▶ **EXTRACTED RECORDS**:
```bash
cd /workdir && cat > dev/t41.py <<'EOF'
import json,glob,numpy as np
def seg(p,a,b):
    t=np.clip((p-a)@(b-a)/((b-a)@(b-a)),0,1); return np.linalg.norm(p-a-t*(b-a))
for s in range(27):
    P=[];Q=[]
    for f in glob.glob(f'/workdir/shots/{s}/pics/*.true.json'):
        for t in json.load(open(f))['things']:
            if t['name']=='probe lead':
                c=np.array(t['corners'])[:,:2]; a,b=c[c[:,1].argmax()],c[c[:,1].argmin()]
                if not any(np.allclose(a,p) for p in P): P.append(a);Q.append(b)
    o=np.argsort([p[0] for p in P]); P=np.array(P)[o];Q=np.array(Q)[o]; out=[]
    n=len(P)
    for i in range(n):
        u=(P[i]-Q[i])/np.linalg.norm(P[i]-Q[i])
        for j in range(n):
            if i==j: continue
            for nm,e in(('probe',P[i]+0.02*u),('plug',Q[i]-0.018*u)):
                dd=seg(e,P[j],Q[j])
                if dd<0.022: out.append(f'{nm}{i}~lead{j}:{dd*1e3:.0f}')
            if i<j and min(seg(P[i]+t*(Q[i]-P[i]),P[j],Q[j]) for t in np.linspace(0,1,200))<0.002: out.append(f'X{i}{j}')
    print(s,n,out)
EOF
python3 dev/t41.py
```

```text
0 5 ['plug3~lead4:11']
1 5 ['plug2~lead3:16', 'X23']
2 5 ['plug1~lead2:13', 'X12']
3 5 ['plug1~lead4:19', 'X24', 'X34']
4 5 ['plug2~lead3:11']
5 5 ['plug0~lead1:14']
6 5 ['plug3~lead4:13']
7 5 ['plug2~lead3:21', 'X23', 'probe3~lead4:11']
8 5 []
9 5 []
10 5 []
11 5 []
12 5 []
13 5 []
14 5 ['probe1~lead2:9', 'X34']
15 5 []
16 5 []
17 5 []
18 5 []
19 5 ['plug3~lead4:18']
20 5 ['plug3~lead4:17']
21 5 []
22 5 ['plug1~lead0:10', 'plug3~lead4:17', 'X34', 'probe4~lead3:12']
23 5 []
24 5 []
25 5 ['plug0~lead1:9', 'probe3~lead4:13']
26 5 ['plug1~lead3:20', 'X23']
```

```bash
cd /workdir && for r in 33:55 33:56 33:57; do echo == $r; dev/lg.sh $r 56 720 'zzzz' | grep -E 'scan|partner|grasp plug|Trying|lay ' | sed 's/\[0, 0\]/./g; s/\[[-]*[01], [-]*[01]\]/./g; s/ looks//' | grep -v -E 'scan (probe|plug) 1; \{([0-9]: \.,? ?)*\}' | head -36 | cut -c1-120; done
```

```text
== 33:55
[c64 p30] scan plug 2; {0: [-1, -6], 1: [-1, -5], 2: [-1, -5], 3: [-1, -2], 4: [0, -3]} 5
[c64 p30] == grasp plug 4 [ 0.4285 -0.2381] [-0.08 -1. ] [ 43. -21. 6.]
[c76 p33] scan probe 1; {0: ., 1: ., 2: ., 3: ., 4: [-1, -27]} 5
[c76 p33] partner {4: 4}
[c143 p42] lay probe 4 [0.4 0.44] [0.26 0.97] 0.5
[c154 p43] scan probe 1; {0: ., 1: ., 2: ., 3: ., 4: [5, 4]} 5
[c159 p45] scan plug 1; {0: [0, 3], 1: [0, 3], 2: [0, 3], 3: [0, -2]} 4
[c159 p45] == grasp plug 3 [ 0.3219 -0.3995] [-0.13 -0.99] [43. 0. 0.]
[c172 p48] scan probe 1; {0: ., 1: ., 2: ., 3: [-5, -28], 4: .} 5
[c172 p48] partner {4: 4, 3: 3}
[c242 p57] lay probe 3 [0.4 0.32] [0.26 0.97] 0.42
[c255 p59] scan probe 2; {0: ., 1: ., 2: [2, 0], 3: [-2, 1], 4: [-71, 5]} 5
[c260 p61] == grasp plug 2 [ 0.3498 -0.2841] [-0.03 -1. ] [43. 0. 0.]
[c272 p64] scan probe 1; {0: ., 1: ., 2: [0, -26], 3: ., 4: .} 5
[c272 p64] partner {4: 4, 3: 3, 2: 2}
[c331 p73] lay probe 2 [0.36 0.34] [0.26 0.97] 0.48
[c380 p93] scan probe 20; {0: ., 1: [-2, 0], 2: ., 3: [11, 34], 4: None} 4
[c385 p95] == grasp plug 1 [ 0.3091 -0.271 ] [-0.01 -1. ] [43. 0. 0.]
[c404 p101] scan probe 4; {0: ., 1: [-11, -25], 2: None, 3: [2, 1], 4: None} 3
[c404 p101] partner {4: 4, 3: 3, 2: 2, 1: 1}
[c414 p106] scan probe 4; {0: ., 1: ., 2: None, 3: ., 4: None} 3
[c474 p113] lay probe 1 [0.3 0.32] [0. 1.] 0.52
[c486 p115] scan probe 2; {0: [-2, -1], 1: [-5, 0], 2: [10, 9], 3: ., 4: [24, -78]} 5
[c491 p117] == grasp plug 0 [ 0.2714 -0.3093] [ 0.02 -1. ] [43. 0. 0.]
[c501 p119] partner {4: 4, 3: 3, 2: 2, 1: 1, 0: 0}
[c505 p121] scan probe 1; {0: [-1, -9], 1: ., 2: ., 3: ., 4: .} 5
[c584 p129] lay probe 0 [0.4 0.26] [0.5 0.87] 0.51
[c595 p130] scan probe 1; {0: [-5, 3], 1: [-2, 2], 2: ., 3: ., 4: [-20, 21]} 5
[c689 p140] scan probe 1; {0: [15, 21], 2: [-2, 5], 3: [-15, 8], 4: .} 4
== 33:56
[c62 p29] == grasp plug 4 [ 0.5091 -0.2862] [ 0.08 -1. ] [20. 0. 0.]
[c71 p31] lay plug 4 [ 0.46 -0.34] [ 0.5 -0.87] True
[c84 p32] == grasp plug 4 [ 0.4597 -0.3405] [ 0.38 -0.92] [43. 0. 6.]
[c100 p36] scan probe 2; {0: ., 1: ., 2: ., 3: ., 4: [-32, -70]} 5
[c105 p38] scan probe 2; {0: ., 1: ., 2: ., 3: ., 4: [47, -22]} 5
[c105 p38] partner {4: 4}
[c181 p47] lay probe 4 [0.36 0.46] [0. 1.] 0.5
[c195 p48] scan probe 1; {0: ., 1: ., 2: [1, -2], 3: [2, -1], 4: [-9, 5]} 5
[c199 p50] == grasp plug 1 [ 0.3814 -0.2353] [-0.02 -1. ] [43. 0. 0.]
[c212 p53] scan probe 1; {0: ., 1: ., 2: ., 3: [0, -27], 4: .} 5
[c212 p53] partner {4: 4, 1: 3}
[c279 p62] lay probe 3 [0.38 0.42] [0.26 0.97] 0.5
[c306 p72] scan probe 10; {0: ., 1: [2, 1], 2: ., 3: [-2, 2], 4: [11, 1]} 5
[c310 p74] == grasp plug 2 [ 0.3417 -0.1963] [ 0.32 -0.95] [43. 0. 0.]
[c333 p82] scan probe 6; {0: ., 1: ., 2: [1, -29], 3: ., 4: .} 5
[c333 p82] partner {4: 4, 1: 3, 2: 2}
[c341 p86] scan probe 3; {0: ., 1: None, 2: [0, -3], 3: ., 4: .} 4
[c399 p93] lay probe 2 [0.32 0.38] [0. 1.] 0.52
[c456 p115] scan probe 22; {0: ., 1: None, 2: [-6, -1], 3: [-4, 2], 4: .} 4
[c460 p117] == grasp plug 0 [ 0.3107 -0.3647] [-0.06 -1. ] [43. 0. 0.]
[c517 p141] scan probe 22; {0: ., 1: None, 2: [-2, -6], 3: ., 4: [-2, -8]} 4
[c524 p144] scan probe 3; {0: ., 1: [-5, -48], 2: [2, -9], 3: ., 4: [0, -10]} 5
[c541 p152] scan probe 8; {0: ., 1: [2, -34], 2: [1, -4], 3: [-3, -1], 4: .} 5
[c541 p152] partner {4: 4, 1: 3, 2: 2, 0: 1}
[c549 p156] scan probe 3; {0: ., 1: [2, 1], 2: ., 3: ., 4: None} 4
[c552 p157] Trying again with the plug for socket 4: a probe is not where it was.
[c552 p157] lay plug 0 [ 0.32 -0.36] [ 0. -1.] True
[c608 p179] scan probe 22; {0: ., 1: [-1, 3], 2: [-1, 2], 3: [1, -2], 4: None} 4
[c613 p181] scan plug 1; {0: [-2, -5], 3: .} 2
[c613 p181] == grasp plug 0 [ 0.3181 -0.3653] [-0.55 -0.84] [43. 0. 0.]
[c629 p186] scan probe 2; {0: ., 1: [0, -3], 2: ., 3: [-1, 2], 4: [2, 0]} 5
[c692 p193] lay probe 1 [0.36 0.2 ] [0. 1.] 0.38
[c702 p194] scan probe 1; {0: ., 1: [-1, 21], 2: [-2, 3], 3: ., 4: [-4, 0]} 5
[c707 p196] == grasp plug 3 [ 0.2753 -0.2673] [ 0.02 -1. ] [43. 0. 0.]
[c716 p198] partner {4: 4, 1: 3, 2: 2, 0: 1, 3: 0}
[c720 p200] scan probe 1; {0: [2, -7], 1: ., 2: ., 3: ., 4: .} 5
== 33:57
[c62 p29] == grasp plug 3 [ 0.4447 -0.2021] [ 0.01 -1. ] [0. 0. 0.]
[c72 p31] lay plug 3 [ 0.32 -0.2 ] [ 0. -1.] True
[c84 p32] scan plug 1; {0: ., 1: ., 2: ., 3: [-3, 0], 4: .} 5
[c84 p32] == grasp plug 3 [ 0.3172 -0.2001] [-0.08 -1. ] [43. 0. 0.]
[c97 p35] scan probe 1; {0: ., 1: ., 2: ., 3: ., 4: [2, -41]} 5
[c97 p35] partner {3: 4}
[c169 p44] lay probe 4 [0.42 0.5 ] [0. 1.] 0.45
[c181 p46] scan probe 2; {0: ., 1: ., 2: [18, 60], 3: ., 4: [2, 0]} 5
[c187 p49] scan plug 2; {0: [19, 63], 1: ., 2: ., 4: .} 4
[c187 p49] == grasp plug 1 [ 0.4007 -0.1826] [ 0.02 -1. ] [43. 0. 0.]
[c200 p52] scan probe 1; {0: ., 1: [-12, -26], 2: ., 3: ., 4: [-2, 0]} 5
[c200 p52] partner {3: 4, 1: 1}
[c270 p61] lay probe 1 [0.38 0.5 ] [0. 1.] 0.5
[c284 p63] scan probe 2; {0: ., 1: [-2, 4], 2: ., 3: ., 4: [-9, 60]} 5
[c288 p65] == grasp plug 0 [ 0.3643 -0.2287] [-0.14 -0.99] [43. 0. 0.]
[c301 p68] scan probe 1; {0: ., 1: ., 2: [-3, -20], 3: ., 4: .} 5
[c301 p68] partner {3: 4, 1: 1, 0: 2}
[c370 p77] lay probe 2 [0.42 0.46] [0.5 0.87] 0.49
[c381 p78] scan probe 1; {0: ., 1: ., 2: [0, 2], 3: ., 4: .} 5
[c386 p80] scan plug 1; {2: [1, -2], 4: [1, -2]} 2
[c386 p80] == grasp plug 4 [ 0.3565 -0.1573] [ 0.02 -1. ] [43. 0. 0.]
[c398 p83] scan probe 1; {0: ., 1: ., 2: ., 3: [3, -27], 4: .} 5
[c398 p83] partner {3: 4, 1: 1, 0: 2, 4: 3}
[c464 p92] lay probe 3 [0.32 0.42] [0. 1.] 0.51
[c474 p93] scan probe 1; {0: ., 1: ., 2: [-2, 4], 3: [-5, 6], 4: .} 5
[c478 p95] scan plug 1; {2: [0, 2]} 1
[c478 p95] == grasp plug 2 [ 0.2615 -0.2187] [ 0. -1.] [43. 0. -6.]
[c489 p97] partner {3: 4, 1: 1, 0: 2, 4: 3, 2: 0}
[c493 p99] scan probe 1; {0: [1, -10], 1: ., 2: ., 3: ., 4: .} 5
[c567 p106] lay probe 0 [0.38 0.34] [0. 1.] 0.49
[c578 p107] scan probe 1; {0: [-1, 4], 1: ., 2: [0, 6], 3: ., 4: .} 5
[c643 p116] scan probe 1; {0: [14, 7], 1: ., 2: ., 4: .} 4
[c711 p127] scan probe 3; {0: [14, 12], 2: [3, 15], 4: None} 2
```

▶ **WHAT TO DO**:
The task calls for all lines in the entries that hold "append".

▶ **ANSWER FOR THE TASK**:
                if not any(np.allclose(a,p) for p in P): P.append(a);Q.append(b)
                if dd<0.022: out.append(f'{nm}{i}~lead{j}:{dd*1e3:.0f}')
            if i<j and min(seg(P[i]+t*(Q[i]-P[i]),P[j],Q[j]) for t in np.linspace(0,1,200))<0.002: out.append(f'X{i}{j}')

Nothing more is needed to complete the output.